Newton Harrison (NH): First to clarify timing, in Helen’s and my first work together, where we didn’t actually know we were collaborating, she was an intelligent wife and academic helping a husband academic. The work was a world map of endangered and extinct species done for an exhibition entitled Fur and Feathers by the Contemporary Crafts Museum. It took 4 months of research and the assistance of 2 graduate students. We were chosen to supply content and overview, since we were known as looking at ecosystems from which all the fur and feathers emerged.

We began thinking and doing this work in 1969 together and never changed and continued. My foundational work separate from Helen was the question, how does a cell grow, since I either began with the largest or the smallest in seeking understanding. My very first work was The Birth and Death of a Lily Cell and was first exhibited in Howard Weise Gallery in, I believe, 1968. Our Fur and Feathers piece was done in 1969. Helen and I agreed to make a joint career combining our diverse talents to do no work that did not benefit the ecosystem that year. Our first few years work together was to find out exactly what ecosystems were. Now, 50 years later, looking at environmental art, most of the work looks to me as if many artists are taking on local ecological problems and raising the issues at community levels. It is my opinion that our field needs to be trained in how to read the Life Web itself. After all, it continually speaks to us. And in reading this Life Web, we need to become obedient to its wishes. Its principle wish, from my perspective or my understanding, is that we the human race would do best to seek ways to join the Web, stop consuming it, but rather become niches in the Life Web which would then reinforce its evolution, but above all its ability to continue. The consciousness in our small group is that continuing becomes more difficult and dubious with our present civilization, in which the leadership or the elite have committed to, on the one hand, growth and, on the other, consuming the Life Web itself. This shockingly negative outcome is taken up by critics like T.J. Demos, but the larger issues are avoided as, in my judgement, over-attention and the majority of resources, at least in our country, move toward social justice funding and away from funding systems breakdown.

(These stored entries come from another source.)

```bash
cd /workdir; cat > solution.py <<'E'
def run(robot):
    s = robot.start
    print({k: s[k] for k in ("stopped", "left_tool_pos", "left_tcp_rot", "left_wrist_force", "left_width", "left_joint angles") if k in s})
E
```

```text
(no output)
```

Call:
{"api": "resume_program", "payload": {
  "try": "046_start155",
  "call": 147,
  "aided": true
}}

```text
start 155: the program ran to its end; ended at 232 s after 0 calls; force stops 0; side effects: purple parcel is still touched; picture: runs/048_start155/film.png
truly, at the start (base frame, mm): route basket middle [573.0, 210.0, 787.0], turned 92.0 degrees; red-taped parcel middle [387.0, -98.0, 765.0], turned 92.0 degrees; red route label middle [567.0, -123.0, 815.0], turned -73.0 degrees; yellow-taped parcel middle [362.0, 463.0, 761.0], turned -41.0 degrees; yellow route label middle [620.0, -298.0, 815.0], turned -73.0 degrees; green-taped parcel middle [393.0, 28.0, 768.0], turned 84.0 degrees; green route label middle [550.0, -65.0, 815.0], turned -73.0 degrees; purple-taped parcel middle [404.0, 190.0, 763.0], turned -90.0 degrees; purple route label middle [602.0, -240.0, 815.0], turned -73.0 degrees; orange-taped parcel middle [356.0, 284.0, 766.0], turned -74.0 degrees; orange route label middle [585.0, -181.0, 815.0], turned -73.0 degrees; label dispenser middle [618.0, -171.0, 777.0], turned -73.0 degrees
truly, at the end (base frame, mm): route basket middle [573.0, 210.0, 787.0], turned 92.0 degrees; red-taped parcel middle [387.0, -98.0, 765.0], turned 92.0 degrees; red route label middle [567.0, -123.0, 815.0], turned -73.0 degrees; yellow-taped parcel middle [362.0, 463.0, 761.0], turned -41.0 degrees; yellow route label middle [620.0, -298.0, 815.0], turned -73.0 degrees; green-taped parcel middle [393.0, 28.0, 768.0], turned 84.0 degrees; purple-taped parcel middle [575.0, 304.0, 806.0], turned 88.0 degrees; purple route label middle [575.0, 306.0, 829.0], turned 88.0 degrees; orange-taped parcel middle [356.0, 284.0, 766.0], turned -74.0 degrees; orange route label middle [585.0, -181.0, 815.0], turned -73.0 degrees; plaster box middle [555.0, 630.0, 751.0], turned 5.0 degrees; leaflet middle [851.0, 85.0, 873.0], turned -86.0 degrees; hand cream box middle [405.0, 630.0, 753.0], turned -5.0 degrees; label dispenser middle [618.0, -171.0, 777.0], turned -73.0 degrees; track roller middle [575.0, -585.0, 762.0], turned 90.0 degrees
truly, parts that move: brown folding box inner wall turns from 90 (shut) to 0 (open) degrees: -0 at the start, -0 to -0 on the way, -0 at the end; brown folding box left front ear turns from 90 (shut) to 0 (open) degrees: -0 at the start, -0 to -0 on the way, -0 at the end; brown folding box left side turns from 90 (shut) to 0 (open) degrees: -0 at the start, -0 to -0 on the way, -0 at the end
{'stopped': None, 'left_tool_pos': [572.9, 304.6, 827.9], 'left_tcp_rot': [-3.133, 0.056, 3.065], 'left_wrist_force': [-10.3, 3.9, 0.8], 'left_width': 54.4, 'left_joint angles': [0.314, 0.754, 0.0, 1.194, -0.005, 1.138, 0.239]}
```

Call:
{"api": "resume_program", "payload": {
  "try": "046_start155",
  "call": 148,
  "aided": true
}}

So, my characterization of the current situation in the environmental artistic milieu is that we are too little and too late in coming to the kind of understanding and behavior that would let all of life continue in an amiable, convivial, nurturant manner. Most disturbing is the increasing ice melt and ocean rise, reduction of oxygen in the atmosphere, disappearance of the world forest down to about 30%, topsoil distress due to industrial agriculture (quite a few million miles of this), deep oceanic stress, and accelerating extinctions. So much denial! All our work in the last decade can be seen as counter-extinction work. You have a number of the works. They begin with Greenhouse Britain. We are attaching one of the most recent, Apologia Mediterraneo. In this work done last year, I ask and answer the question: Can I stretch my empathy to include a small ocean? The answer is, maybe. Then, when you look at the other work Sensorium, if you blow the image up big enough to read it, you will see that I’m now closer to being able to stretch my empathy to deal with the whole ocean. Would an oceanographer ask such a question?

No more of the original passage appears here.